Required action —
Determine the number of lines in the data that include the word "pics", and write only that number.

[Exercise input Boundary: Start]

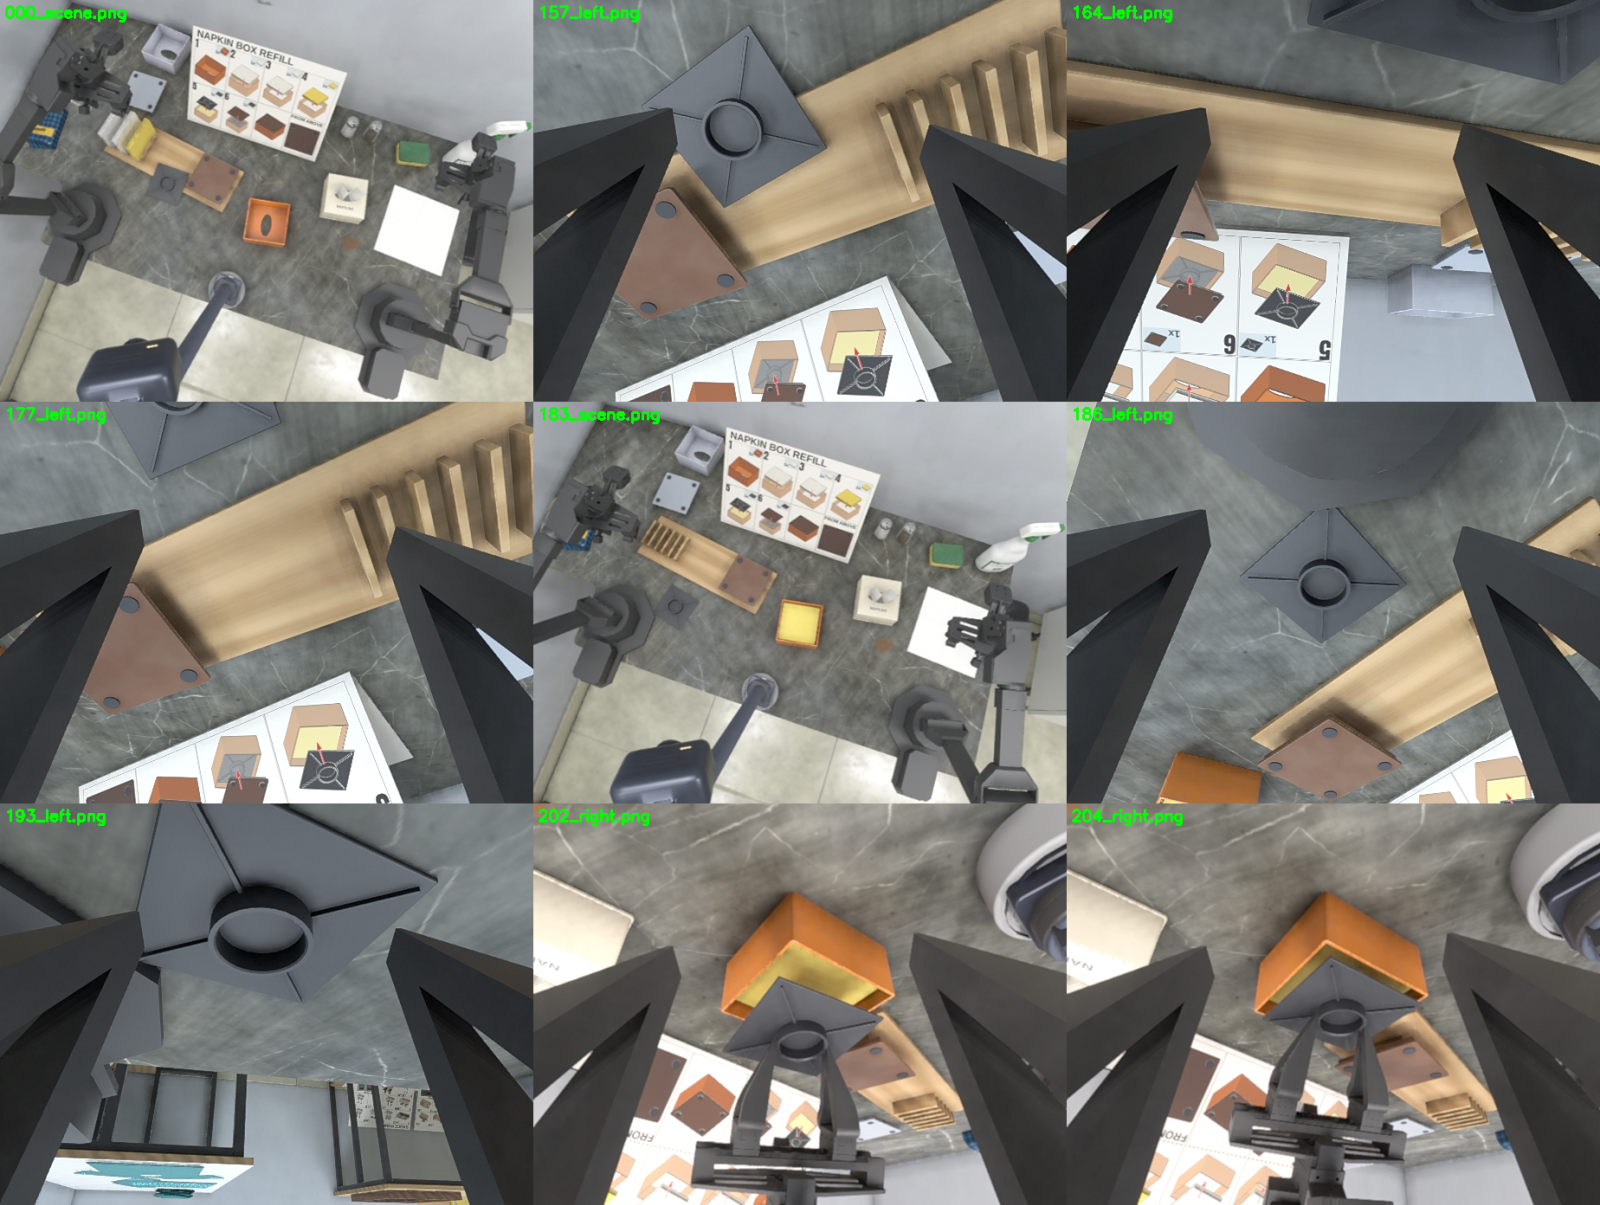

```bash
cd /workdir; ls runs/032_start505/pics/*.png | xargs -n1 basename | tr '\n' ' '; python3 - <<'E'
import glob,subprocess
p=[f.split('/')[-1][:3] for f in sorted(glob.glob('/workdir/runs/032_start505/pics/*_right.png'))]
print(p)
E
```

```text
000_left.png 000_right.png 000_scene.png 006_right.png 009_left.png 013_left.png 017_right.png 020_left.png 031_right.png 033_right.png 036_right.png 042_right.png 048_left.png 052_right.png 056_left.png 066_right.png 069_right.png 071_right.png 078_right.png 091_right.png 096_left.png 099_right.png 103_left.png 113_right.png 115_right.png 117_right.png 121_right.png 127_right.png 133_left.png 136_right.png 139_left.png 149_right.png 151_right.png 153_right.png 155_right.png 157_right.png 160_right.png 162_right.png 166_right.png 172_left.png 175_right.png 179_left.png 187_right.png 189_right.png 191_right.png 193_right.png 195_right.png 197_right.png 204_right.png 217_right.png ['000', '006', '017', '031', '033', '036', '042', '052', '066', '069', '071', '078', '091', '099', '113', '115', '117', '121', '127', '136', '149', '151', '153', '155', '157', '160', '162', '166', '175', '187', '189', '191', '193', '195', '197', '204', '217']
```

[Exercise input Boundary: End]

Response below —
2